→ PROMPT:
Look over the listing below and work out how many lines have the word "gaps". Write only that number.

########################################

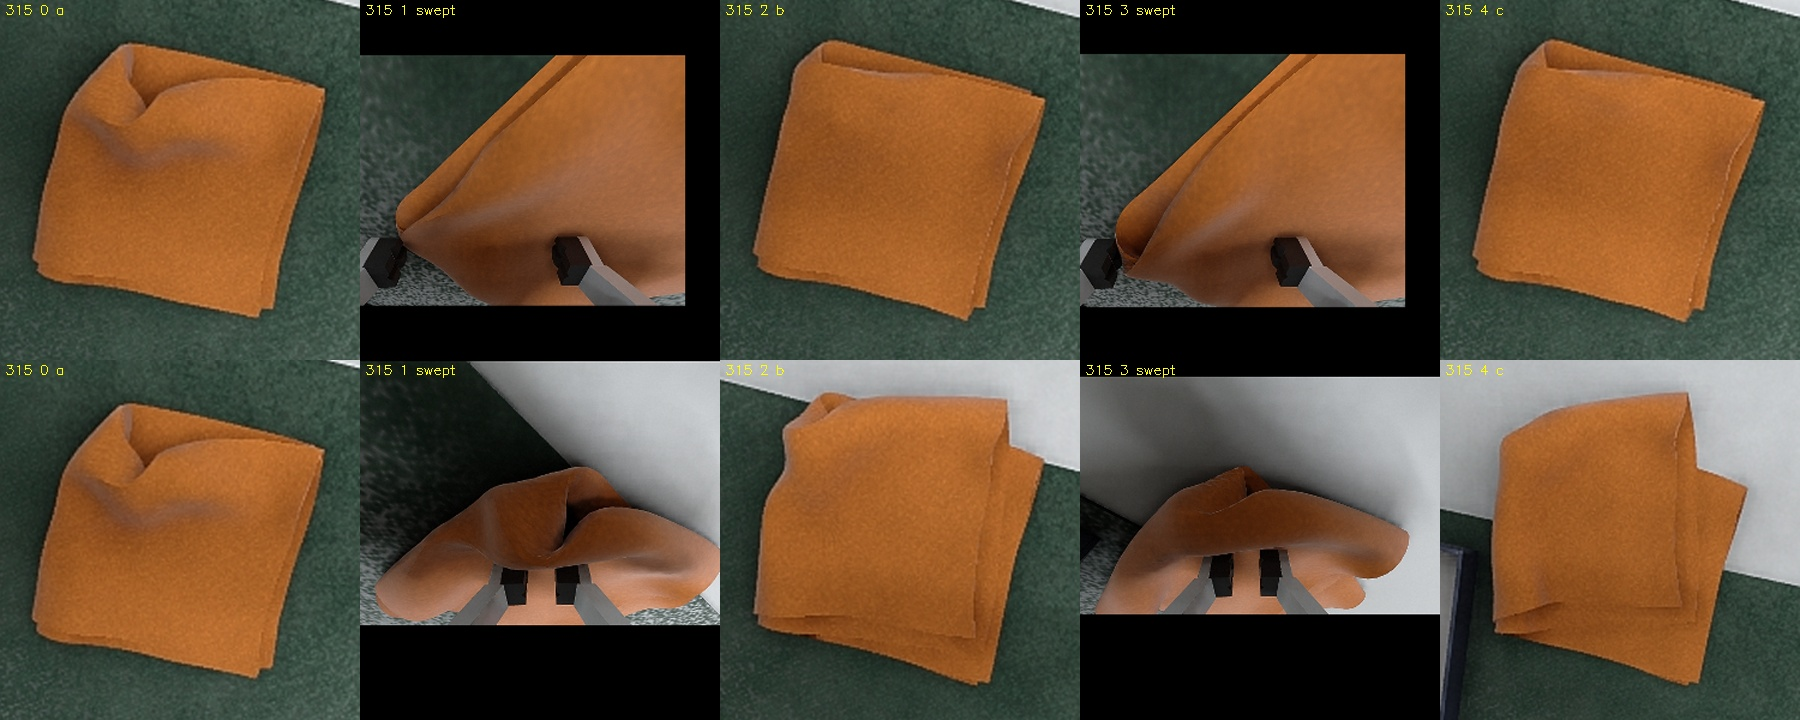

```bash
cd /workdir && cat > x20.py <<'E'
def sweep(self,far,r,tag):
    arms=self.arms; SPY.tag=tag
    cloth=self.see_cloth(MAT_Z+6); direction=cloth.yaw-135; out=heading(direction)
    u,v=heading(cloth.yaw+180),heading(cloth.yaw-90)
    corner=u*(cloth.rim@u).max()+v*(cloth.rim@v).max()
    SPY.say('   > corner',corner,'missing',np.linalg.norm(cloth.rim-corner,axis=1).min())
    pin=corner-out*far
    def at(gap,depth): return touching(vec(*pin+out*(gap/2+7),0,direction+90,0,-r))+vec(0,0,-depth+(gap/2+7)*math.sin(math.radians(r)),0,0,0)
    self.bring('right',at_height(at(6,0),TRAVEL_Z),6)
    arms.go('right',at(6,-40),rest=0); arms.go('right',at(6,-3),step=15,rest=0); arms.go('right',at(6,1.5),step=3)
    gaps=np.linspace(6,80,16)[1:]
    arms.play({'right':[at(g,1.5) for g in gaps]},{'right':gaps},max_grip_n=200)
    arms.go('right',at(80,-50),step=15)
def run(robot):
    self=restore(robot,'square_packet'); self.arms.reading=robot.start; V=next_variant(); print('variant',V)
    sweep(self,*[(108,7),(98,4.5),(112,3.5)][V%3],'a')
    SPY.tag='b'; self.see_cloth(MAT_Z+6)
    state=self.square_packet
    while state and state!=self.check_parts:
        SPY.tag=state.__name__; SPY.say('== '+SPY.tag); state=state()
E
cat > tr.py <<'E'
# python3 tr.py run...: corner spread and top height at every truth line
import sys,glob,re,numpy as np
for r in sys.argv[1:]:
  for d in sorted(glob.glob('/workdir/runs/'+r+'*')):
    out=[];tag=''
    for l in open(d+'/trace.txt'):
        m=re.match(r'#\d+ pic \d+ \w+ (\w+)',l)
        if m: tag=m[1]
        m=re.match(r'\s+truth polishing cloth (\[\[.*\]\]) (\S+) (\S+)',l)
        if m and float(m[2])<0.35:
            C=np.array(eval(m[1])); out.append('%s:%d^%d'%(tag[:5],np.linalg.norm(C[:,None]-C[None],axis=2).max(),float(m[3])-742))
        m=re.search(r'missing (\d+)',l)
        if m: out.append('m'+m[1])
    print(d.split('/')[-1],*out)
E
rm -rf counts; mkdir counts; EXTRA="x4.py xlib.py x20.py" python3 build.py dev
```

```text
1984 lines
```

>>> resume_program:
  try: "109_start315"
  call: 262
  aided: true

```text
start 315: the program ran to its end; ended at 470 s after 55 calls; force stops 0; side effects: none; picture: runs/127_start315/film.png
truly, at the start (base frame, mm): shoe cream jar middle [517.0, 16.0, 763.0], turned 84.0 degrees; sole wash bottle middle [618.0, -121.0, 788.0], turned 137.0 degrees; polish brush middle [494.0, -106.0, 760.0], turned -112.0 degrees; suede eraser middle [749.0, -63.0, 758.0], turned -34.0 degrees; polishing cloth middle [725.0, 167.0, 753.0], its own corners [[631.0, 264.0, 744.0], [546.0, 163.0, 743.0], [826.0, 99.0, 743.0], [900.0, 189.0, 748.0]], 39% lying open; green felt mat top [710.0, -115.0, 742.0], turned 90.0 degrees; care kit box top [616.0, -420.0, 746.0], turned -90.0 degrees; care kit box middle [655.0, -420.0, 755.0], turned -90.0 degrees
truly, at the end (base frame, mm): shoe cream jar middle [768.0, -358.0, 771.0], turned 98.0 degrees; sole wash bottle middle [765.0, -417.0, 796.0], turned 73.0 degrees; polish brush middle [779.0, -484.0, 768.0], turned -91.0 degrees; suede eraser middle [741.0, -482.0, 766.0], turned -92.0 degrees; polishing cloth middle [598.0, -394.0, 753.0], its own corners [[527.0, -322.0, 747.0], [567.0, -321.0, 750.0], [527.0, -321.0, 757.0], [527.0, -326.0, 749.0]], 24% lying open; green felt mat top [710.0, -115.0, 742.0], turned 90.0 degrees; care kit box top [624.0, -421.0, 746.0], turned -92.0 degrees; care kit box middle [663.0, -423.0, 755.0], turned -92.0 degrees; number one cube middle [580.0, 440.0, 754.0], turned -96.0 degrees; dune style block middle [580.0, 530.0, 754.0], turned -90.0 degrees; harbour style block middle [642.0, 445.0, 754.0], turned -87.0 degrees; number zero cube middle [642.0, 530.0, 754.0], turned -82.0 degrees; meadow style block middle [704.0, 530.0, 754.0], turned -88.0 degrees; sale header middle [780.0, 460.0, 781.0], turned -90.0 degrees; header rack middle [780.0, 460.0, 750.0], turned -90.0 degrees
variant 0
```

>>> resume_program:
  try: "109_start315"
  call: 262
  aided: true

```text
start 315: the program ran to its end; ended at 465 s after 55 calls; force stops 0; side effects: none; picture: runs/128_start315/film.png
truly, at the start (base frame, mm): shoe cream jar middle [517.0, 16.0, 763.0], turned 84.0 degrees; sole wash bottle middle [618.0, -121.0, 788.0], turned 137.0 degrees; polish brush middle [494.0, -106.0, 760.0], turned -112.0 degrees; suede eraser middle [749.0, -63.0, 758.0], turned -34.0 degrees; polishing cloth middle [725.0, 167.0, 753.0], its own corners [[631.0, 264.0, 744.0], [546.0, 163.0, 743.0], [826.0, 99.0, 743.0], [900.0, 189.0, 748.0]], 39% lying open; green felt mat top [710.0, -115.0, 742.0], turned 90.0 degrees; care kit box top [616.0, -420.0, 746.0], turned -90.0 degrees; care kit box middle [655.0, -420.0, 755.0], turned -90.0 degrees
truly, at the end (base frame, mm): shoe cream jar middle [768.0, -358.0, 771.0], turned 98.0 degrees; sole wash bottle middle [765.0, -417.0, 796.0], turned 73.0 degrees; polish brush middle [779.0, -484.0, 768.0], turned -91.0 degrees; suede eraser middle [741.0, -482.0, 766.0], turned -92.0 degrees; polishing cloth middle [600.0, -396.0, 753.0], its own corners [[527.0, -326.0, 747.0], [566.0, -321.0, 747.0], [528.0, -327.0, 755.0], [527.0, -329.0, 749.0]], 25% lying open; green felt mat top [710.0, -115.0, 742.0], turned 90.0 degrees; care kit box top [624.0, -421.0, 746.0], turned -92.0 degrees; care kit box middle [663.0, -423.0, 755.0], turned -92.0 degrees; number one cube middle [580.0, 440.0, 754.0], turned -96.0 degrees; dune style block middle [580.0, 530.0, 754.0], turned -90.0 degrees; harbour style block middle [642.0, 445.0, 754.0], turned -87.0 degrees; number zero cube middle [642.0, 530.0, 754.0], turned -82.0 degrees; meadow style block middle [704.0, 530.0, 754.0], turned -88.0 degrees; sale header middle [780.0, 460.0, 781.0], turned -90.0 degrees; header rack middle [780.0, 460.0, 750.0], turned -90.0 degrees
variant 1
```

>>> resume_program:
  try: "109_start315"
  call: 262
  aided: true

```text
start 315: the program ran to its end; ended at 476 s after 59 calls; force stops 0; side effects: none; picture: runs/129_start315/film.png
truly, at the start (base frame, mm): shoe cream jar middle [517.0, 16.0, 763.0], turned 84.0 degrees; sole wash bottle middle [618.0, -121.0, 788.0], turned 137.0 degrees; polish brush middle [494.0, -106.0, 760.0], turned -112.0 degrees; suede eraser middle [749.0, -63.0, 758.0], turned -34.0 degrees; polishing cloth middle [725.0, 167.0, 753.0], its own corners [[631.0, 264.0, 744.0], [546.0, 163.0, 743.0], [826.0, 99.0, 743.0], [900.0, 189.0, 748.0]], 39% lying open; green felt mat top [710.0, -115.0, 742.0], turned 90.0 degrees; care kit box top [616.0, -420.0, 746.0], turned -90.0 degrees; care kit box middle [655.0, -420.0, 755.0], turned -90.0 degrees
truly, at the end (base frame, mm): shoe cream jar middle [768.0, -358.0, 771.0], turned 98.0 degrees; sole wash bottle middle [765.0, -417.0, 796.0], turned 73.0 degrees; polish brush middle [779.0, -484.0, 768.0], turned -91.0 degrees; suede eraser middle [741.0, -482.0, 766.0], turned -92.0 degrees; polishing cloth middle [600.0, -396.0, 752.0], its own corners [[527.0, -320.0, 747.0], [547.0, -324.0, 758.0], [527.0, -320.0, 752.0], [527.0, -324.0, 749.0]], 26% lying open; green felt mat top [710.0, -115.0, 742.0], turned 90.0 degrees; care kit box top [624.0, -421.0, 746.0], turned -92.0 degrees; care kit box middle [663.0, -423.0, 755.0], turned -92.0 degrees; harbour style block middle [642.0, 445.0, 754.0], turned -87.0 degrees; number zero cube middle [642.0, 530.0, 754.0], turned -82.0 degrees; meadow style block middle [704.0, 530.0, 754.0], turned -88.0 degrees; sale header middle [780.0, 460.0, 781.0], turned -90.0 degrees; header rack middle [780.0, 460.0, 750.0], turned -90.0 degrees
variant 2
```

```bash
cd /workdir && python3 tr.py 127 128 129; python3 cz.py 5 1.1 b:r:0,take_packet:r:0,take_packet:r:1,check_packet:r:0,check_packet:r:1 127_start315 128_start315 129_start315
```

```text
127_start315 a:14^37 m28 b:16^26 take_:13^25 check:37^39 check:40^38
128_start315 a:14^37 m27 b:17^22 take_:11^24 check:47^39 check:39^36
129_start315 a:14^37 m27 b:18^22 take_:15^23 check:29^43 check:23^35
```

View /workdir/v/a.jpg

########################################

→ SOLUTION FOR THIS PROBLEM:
2